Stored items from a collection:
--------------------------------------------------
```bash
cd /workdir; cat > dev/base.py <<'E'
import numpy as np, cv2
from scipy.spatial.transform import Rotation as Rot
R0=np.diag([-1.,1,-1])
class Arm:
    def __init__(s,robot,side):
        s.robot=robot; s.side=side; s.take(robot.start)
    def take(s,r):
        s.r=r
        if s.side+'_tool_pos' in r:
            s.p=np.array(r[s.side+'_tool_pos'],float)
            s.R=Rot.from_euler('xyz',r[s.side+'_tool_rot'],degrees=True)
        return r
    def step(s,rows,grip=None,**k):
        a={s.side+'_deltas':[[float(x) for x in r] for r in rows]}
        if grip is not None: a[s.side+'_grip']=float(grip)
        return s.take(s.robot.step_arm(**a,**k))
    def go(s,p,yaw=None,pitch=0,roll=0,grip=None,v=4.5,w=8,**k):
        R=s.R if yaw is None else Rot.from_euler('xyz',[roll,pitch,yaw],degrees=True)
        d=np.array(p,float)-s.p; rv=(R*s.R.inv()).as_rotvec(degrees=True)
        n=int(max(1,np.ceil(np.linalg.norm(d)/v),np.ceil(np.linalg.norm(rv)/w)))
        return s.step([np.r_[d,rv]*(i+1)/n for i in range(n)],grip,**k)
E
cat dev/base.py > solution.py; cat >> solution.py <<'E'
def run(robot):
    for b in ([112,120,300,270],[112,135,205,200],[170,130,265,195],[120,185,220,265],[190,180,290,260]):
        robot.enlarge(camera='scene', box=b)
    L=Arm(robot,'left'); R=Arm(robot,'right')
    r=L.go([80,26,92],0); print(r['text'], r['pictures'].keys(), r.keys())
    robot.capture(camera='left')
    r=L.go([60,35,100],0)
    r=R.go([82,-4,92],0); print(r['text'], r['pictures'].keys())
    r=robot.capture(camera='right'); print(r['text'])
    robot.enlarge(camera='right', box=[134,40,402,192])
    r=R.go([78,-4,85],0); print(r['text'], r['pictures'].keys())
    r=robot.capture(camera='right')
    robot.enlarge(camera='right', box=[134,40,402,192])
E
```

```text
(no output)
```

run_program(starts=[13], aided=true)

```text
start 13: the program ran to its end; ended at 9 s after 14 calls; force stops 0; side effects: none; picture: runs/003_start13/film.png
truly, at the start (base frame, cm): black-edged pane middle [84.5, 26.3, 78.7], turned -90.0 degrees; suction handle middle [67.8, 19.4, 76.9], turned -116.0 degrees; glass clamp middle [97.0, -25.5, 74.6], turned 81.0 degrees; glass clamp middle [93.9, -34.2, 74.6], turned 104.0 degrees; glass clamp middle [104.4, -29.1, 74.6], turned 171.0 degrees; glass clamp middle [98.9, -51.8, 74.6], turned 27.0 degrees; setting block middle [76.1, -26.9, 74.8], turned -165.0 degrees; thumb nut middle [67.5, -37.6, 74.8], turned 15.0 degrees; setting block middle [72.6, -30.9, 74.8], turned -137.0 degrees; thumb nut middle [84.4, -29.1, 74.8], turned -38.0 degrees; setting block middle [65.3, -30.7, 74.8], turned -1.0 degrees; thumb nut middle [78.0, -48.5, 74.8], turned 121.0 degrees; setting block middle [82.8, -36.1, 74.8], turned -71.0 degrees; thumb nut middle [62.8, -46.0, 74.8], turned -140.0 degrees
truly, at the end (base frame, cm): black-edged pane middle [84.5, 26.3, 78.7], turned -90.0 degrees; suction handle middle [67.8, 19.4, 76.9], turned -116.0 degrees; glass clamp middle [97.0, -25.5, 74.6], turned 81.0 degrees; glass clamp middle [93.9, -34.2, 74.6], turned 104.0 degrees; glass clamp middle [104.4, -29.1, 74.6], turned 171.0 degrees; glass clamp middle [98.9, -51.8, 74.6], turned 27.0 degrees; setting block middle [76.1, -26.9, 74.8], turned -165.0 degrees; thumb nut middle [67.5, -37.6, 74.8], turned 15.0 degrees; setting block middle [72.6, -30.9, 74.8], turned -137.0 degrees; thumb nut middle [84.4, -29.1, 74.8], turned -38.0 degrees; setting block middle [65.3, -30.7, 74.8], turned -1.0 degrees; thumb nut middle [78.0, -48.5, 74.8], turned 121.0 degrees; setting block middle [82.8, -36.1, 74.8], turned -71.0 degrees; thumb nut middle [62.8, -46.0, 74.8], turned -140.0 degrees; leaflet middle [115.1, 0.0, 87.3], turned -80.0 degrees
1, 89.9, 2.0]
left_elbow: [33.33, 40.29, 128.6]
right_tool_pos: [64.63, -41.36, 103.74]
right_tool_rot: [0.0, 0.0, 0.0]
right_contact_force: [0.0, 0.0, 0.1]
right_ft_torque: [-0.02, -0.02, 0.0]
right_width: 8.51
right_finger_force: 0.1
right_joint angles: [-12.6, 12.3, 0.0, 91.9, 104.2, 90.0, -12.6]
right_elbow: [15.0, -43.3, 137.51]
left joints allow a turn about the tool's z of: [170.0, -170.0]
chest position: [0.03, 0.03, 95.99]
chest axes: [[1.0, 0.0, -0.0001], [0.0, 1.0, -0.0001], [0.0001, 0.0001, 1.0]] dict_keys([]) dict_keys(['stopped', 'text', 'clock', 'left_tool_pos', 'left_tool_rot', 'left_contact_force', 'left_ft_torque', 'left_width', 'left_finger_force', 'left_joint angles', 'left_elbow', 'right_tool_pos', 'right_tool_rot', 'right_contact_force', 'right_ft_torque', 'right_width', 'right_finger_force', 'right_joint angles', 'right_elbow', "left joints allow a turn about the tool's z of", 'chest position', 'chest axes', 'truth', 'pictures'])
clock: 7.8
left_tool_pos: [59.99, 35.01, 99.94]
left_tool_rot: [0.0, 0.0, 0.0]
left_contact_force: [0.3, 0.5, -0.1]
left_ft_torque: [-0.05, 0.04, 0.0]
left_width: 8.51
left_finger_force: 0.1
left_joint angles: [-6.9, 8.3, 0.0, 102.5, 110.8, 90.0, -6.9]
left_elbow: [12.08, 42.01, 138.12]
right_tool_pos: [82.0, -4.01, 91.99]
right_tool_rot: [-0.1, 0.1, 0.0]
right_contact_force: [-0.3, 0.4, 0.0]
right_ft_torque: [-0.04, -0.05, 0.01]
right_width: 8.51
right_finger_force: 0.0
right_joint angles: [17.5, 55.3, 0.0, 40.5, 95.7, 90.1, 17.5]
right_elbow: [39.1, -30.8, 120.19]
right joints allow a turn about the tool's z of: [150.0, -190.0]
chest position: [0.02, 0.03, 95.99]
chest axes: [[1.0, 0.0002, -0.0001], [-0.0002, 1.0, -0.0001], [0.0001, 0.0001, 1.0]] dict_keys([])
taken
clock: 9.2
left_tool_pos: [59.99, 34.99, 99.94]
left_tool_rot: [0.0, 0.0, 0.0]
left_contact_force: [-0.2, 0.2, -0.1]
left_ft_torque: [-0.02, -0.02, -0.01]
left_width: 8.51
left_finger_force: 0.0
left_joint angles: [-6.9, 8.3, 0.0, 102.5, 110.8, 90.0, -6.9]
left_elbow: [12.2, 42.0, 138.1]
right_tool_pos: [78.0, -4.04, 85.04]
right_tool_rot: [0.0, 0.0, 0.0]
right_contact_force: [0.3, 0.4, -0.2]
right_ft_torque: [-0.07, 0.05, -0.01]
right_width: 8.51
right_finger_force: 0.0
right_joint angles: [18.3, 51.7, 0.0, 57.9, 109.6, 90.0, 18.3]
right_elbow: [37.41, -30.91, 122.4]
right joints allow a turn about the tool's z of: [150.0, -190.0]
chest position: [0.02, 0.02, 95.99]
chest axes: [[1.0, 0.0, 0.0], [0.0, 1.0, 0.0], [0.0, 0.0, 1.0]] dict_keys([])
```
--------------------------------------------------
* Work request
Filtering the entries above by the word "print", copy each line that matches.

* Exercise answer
    r=L.go([80,26,92],0); print(r['text'], r['pictures'].keys(), r.keys())
    r=R.go([82,-4,92],0); print(r['text'], r['pictures'].keys())
    r=robot.capture(camera='right'); print(r['text'])
    r=R.go([78,-4,85],0); print(r['text'], r['pictures'].keys())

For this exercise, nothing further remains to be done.